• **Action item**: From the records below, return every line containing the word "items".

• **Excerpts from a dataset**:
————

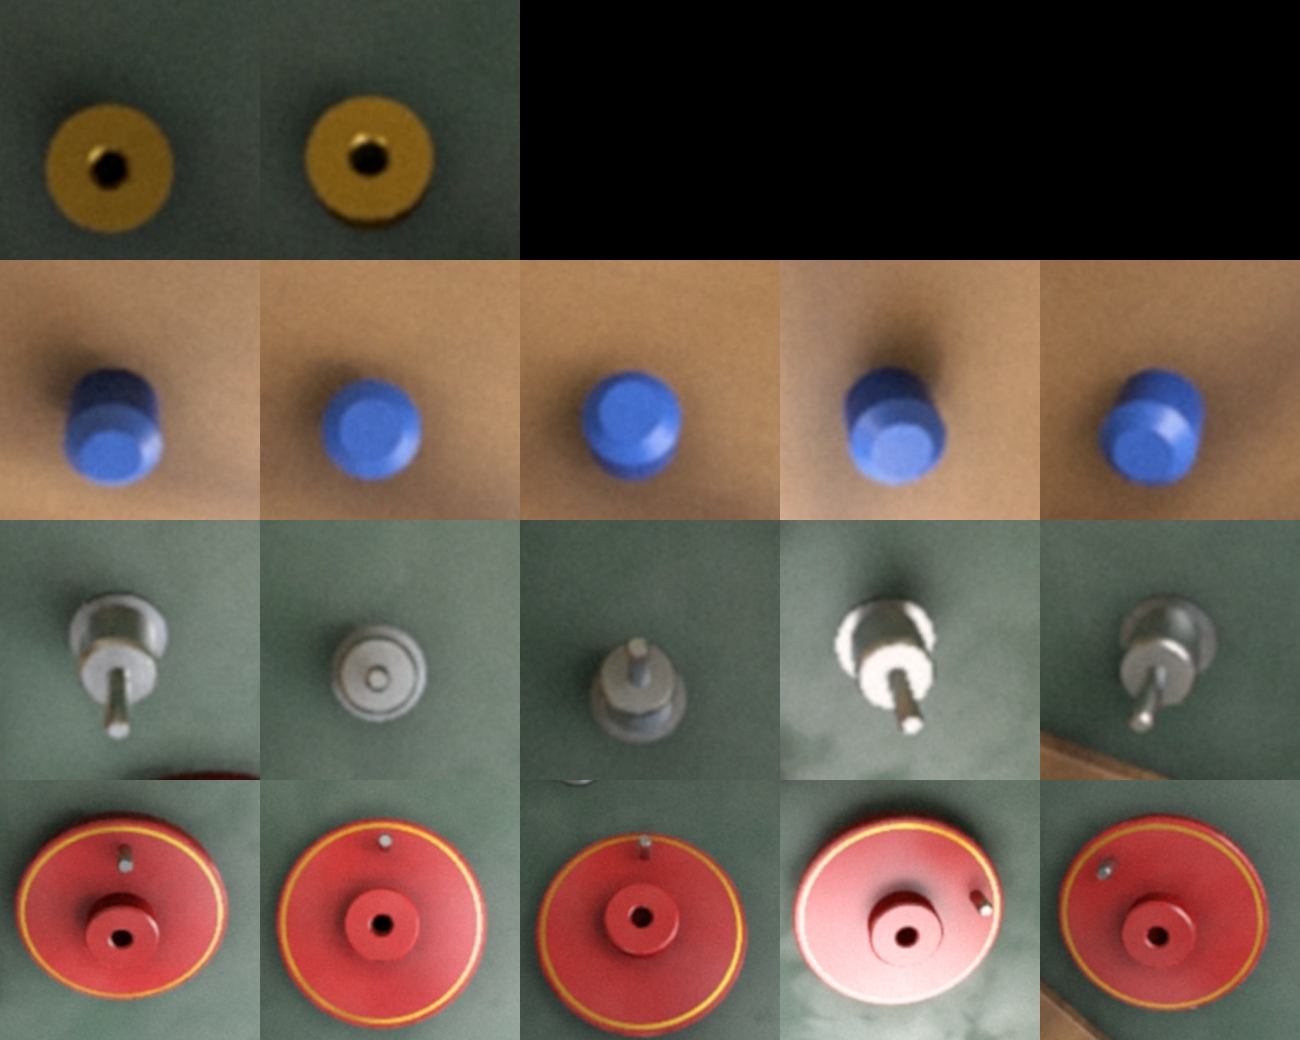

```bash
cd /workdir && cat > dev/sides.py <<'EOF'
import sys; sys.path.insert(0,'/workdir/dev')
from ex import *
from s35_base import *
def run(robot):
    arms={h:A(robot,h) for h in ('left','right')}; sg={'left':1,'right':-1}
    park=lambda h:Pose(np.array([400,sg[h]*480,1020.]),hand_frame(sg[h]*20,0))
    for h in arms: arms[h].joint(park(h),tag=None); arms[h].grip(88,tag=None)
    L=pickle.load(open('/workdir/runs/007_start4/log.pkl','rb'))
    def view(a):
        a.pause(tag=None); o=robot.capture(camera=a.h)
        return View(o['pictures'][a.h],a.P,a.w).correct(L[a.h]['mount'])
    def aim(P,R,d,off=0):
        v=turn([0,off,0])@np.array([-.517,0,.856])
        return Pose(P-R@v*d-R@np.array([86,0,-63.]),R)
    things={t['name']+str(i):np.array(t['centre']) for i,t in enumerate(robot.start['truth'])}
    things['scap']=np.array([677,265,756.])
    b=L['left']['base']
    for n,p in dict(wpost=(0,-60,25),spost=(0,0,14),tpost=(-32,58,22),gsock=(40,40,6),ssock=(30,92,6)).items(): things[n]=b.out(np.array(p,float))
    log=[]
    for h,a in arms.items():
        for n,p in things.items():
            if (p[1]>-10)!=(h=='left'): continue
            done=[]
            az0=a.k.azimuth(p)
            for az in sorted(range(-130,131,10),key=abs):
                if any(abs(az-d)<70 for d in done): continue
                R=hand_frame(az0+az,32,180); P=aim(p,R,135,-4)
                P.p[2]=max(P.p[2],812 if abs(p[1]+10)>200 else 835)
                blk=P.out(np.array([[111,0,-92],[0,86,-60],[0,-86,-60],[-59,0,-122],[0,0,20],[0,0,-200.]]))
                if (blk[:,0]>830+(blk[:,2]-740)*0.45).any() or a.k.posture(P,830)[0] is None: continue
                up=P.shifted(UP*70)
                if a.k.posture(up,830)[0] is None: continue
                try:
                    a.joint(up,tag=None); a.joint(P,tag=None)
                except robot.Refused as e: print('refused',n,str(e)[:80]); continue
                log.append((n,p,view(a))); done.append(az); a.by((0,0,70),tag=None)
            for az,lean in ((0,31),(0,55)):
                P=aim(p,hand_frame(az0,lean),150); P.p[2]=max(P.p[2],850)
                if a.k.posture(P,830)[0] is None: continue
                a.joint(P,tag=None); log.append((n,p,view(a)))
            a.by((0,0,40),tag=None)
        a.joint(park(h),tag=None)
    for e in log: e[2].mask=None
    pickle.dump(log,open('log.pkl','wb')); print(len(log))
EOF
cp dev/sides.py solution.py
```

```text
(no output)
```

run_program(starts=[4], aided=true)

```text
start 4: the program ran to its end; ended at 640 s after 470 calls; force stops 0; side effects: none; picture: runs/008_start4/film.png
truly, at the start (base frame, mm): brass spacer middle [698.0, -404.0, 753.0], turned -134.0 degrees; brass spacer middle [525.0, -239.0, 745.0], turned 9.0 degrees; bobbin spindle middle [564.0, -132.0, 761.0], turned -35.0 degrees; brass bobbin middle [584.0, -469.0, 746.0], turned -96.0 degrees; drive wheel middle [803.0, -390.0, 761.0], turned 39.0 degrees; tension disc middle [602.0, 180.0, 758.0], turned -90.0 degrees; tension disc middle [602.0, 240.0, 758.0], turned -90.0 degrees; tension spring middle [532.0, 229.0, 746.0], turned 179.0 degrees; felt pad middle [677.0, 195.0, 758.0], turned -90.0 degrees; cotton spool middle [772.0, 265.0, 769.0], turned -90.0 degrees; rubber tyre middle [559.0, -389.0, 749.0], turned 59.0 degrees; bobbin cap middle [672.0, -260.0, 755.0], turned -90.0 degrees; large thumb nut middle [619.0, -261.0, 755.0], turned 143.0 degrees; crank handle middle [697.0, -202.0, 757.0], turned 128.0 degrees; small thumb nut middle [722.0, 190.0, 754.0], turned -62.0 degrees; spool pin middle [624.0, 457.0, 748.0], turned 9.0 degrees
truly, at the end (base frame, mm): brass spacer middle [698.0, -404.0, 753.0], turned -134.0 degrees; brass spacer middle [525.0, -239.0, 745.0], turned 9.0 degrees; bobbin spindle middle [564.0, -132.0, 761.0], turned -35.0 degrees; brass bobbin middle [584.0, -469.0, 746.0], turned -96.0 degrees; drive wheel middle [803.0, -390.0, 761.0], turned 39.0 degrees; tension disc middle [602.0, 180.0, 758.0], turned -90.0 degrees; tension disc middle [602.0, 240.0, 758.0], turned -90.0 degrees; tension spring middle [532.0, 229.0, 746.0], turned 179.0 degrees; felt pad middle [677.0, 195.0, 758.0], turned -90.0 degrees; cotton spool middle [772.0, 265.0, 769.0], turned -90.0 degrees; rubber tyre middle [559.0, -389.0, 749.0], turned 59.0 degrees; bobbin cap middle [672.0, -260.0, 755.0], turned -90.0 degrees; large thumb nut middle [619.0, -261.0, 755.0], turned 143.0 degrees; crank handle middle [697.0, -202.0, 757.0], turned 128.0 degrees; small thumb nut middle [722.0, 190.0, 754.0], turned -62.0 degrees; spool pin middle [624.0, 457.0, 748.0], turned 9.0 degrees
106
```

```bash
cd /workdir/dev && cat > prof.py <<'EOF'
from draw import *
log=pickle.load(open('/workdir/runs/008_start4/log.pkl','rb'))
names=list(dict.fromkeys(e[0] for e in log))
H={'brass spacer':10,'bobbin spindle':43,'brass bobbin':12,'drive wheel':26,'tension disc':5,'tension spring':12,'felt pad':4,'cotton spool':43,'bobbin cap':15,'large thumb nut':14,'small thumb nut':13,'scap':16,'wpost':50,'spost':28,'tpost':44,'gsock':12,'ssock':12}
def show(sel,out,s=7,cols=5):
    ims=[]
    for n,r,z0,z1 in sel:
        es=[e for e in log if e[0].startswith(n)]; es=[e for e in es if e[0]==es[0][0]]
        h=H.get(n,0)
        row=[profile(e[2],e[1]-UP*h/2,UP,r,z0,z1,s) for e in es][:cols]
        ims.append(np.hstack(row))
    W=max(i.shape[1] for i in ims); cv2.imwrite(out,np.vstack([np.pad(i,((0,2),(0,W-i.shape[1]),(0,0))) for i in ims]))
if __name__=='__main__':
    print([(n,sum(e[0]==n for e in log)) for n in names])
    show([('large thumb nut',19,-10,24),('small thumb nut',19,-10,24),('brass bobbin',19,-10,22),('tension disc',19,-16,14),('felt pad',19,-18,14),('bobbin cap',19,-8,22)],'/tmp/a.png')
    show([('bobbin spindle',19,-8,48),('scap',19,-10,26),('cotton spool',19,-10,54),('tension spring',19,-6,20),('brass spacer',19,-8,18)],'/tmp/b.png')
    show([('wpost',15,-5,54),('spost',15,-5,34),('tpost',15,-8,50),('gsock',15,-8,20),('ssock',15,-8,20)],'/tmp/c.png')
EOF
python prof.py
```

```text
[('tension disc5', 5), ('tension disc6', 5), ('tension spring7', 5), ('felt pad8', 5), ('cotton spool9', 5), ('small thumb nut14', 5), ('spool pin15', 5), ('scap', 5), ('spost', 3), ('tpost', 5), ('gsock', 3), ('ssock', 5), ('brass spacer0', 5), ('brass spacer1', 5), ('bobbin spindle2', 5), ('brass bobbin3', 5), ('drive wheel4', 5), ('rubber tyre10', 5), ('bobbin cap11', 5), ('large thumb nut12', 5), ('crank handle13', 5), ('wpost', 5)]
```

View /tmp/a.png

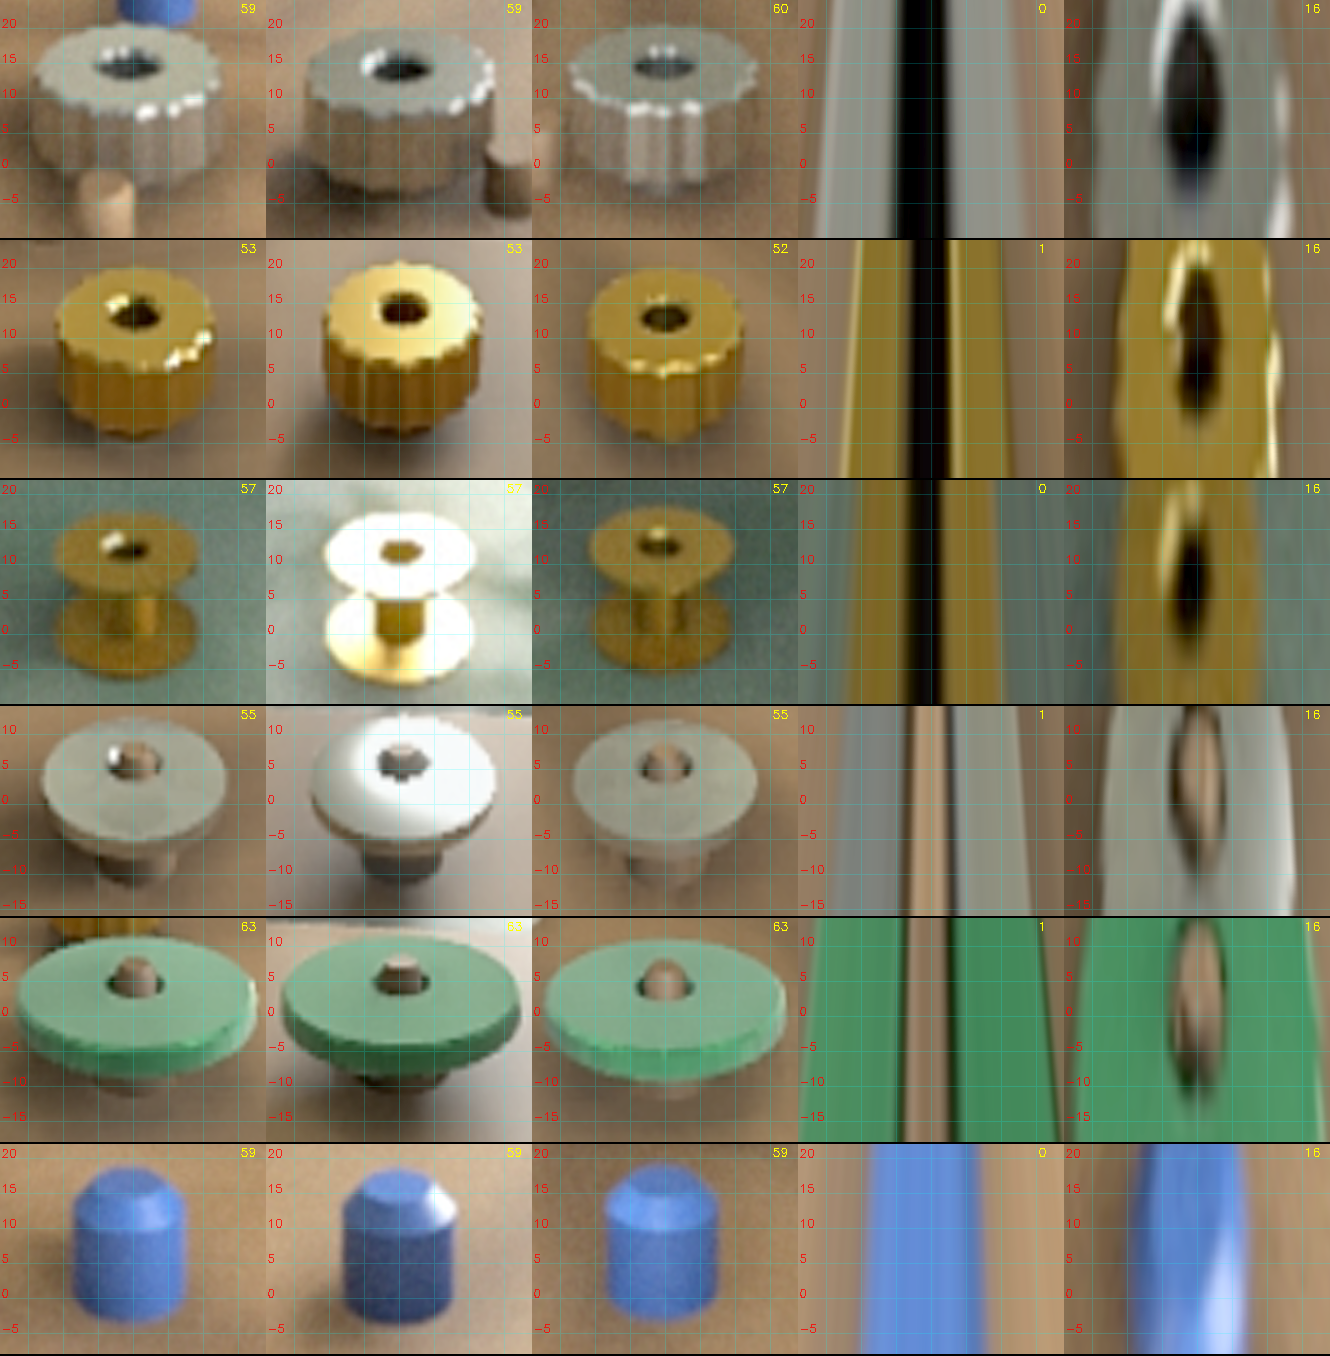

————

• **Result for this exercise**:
    for n,p in dict(wpost=(0,-60,25),spost=(0,0,14),tpost=(-32,58,22),gsock=(40,40,6),ssock=(30,92,6)).items(): things[n]=b.out(np.array(p,float))
    for h,a in arms.items():
        for n,p in things.items():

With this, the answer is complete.